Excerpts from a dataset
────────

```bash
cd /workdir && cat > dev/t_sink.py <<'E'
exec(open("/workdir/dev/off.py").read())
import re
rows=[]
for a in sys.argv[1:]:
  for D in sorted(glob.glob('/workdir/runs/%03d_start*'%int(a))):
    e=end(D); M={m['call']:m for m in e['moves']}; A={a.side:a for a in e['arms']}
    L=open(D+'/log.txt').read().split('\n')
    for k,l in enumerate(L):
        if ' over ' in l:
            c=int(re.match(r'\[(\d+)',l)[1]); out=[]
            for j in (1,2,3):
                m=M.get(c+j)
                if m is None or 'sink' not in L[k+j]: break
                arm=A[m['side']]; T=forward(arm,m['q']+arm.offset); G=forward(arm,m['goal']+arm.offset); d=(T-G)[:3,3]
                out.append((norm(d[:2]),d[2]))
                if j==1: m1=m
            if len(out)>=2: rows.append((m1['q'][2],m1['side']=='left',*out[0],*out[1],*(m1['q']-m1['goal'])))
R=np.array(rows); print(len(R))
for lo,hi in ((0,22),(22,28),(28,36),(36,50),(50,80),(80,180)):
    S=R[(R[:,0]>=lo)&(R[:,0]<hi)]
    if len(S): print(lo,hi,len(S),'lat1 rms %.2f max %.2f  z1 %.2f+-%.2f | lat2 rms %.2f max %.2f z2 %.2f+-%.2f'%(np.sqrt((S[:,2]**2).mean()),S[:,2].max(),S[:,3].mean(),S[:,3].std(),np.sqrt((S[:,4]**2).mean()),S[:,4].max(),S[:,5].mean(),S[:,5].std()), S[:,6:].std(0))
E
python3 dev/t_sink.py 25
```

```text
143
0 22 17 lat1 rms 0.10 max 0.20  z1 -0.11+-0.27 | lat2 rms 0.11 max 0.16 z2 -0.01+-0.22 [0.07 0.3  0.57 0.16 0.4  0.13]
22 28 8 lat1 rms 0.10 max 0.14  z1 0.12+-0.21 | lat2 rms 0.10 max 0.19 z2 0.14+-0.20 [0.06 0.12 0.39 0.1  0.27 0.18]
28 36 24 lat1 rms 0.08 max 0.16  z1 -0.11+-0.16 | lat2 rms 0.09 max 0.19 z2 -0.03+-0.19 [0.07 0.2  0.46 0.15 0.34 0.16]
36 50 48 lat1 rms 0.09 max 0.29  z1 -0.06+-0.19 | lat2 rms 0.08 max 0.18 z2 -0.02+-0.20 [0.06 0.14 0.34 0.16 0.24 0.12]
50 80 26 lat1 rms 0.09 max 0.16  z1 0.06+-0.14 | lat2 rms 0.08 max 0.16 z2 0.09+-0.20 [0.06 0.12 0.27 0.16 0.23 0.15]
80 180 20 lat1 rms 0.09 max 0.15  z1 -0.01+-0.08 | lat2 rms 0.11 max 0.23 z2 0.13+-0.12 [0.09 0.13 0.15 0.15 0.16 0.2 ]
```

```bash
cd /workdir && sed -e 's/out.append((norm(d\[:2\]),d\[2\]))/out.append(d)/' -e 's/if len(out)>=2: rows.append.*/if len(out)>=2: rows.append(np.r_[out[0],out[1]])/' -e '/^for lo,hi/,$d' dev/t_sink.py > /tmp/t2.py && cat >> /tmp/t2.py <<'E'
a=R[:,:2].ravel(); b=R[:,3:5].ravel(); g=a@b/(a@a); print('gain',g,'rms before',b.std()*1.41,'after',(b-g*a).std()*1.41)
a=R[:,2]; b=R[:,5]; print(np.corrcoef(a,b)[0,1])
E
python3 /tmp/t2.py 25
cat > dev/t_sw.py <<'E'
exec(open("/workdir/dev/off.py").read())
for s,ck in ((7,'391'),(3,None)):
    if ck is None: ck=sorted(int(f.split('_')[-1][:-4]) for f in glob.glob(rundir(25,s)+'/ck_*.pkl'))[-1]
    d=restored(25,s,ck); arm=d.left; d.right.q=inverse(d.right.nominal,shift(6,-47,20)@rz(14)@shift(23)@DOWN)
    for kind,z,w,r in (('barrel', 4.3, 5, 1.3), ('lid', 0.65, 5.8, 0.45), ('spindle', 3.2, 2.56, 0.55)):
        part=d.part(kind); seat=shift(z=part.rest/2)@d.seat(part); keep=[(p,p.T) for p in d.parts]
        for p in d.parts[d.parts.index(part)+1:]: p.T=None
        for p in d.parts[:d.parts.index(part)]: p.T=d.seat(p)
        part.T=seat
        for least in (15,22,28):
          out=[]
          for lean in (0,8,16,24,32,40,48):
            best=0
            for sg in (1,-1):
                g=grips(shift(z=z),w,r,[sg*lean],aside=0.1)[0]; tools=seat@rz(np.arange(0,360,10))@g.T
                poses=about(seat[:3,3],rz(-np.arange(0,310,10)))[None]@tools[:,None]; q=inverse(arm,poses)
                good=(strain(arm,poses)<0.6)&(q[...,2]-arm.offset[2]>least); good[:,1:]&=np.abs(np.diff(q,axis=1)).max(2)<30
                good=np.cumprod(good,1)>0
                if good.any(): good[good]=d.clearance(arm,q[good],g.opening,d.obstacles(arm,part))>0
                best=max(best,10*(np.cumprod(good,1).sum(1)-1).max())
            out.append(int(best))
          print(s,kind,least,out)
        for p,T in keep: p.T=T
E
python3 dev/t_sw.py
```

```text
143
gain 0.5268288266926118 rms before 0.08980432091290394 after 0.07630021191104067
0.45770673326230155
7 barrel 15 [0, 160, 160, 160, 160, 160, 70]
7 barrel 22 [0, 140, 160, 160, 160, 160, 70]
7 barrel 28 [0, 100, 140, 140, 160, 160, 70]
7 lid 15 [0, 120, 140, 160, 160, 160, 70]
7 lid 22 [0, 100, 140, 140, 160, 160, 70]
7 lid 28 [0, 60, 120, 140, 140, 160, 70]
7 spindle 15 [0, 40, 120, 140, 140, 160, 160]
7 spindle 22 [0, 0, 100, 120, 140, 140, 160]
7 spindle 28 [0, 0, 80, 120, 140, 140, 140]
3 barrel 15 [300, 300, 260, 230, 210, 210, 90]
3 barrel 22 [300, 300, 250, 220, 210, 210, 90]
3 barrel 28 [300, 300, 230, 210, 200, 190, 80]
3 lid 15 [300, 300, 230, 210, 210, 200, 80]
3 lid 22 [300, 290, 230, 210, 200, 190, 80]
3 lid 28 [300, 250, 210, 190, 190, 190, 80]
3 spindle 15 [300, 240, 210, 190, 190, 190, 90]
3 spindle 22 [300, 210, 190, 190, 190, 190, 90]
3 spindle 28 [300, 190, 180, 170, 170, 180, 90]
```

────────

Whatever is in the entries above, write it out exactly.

```bash
cd /workdir && cat > dev/t_sink.py <<'E'
exec(open("/workdir/dev/off.py").read())
import re
rows=[]
for a in sys.argv[1:]:
  for D in sorted(glob.glob('/workdir/runs/%03d_start*'%int(a))):
    e=end(D); M={m['call']:m for m in e['moves']}; A={a.side:a for a in e['arms']}
    L=open(D+'/log.txt').read().split('\n')
    for k,l in enumerate(L):
        if ' over ' in l:
            c=int(re.match(r'\[(\d+)',l)[1]); out=[]
            for j in (1,2,3):
                m=M.get(c+j)
                if m is None or 'sink' not in L[k+j]: break
                arm=A[m['side']]; T=forward(arm,m['q']+arm.offset); G=forward(arm,m['goal']+arm.offset); d=(T-G)[:3,3]
                out.append((norm(d[:2]),d[2]))
                if j==1: m1=m
            if len(out)>=2: rows.append((m1['q'][2],m1['side']=='left',*out[0],*out[1],*(m1['q']-m1['goal'])))
R=np.array(rows); print(len(R))
for lo,hi in ((0,22),(22,28),(28,36),(36,50),(50,80),(80,180)):
    S=R[(R[:,0]>=lo)&(R[:,0]<hi)]
    if len(S): print(lo,hi,len(S),'lat1 rms %.2f max %.2f  z1 %.2f+-%.2f | lat2 rms %.2f max %.2f z2 %.2f+-%.2f'%(np.sqrt((S[:,2]**2).mean()),S[:,2].max(),S[:,3].mean(),S[:,3].std(),np.sqrt((S[:,4]**2).mean()),S[:,4].max(),S[:,5].mean(),S[:,5].std()), S[:,6:].std(0))
E
python3 dev/t_sink.py 25
```

```text
143
0 22 17 lat1 rms 0.10 max 0.20  z1 -0.11+-0.27 | lat2 rms 0.11 max 0.16 z2 -0.01+-0.22 [0.07 0.3  0.57 0.16 0.4  0.13]
22 28 8 lat1 rms 0.10 max 0.14  z1 0.12+-0.21 | lat2 rms 0.10 max 0.19 z2 0.14+-0.20 [0.06 0.12 0.39 0.1  0.27 0.18]
28 36 24 lat1 rms 0.08 max 0.16  z1 -0.11+-0.16 | lat2 rms 0.09 max 0.19 z2 -0.03+-0.19 [0.07 0.2  0.46 0.15 0.34 0.16]
36 50 48 lat1 rms 0.09 max 0.29  z1 -0.06+-0.19 | lat2 rms 0.08 max 0.18 z2 -0.02+-0.20 [0.06 0.14 0.34 0.16 0.24 0.12]
50 80 26 lat1 rms 0.09 max 0.16  z1 0.06+-0.14 | lat2 rms 0.08 max 0.16 z2 0.09+-0.20 [0.06 0.12 0.27 0.16 0.23 0.15]
80 180 20 lat1 rms 0.09 max 0.15  z1 -0.01+-0.08 | lat2 rms 0.11 max 0.23 z2 0.13+-0.12 [0.09 0.13 0.15 0.15 0.16 0.2 ]
```

```bash
cd /workdir && sed -e 's/out.append((norm(d\[:2\]),d\[2\]))/out.append(d)/' -e 's/if len(out)>=2: rows.append.*/if len(out)>=2: rows.append(np.r_[out[0],out[1]])/' -e '/^for lo,hi/,$d' dev/t_sink.py > /tmp/t2.py && cat >> /tmp/t2.py <<'E'
a=R[:,:2].ravel(); b=R[:,3:5].ravel(); g=a@b/(a@a); print('gain',g,'rms before',b.std()*1.41,'after',(b-g*a).std()*1.41)
a=R[:,2]; b=R[:,5]; print(np.corrcoef(a,b)[0,1])
E
python3 /tmp/t2.py 25
cat > dev/t_sw.py <<'E'
exec(open("/workdir/dev/off.py").read())
for s,ck in ((7,'391'),(3,None)):
    if ck is None: ck=sorted(int(f.split('_')[-1][:-4]) for f in glob.glob(rundir(25,s)+'/ck_*.pkl'))[-1]
    d=restored(25,s,ck); arm=d.left; d.right.q=inverse(d.right.nominal,shift(6,-47,20)@rz(14)@shift(23)@DOWN)
    for kind,z,w,r in (('barrel', 4.3, 5, 1.3), ('lid', 0.65, 5.8, 0.45), ('spindle', 3.2, 2.56, 0.55)):
        part=d.part(kind); seat=shift(z=part.rest/2)@d.seat(part); keep=[(p,p.T) for p in d.parts]
        for p in d.parts[d.parts.index(part)+1:]: p.T=None
        for p in d.parts[:d.parts.index(part)]: p.T=d.seat(p)
        part.T=seat
        for least in (15,22,28):
          out=[]
          for lean in (0,8,16,24,32,40,48):
            best=0
            for sg in (1,-1):
                g=grips(shift(z=z),w,r,[sg*lean],aside=0.1)[0]; tools=seat@rz(np.arange(0,360,10))@g.T
                poses=about(seat[:3,3],rz(-np.arange(0,310,10)))[None]@tools[:,None]; q=inverse(arm,poses)
                good=(strain(arm,poses)<0.6)&(q[...,2]-arm.offset[2]>least); good[:,1:]&=np.abs(np.diff(q,axis=1)).max(2)<30
                good=np.cumprod(good,1)>0
                if good.any(): good[good]=d.clearance(arm,q[good],g.opening,d.obstacles(arm,part))>0
                best=max(best,10*(np.cumprod(good,1).sum(1)-1).max())
            out.append(int(best))
          print(s,kind,least,out)
        for p,T in keep: p.T=T
E
python3 dev/t_sw.py
```

```text
143
gain 0.5268288266926118 rms before 0.08980432091290394 after 0.07630021191104067
0.45770673326230155
7 barrel 15 [0, 160, 160, 160, 160, 160, 70]
7 barrel 22 [0, 140, 160, 160, 160, 160, 70]
7 barrel 28 [0, 100, 140, 140, 160, 160, 70]
7 lid 15 [0, 120, 140, 160, 160, 160, 70]
7 lid 22 [0, 100, 140, 140, 160, 160, 70]
7 lid 28 [0, 60, 120, 140, 140, 160, 70]
7 spindle 15 [0, 40, 120, 140, 140, 160, 160]
7 spindle 22 [0, 0, 100, 120, 140, 140, 160]
7 spindle 28 [0, 0, 80, 120, 140, 140, 140]
3 barrel 15 [300, 300, 260, 230, 210, 210, 90]
3 barrel 22 [300, 300, 250, 220, 210, 210, 90]
3 barrel 28 [300, 300, 230, 210, 200, 190, 80]
3 lid 15 [300, 300, 230, 210, 210, 200, 80]
3 lid 22 [300, 290, 230, 210, 200, 190, 80]
3 lid 28 [300, 250, 210, 190, 190, 190, 80]
3 spindle 15 [300, 240, 210, 190, 190, 190, 90]
3 spindle 22 [300, 210, 190, 190, 190, 190, 90]
3 spindle 28 [300, 190, 180, 170, 170, 180, 90]
```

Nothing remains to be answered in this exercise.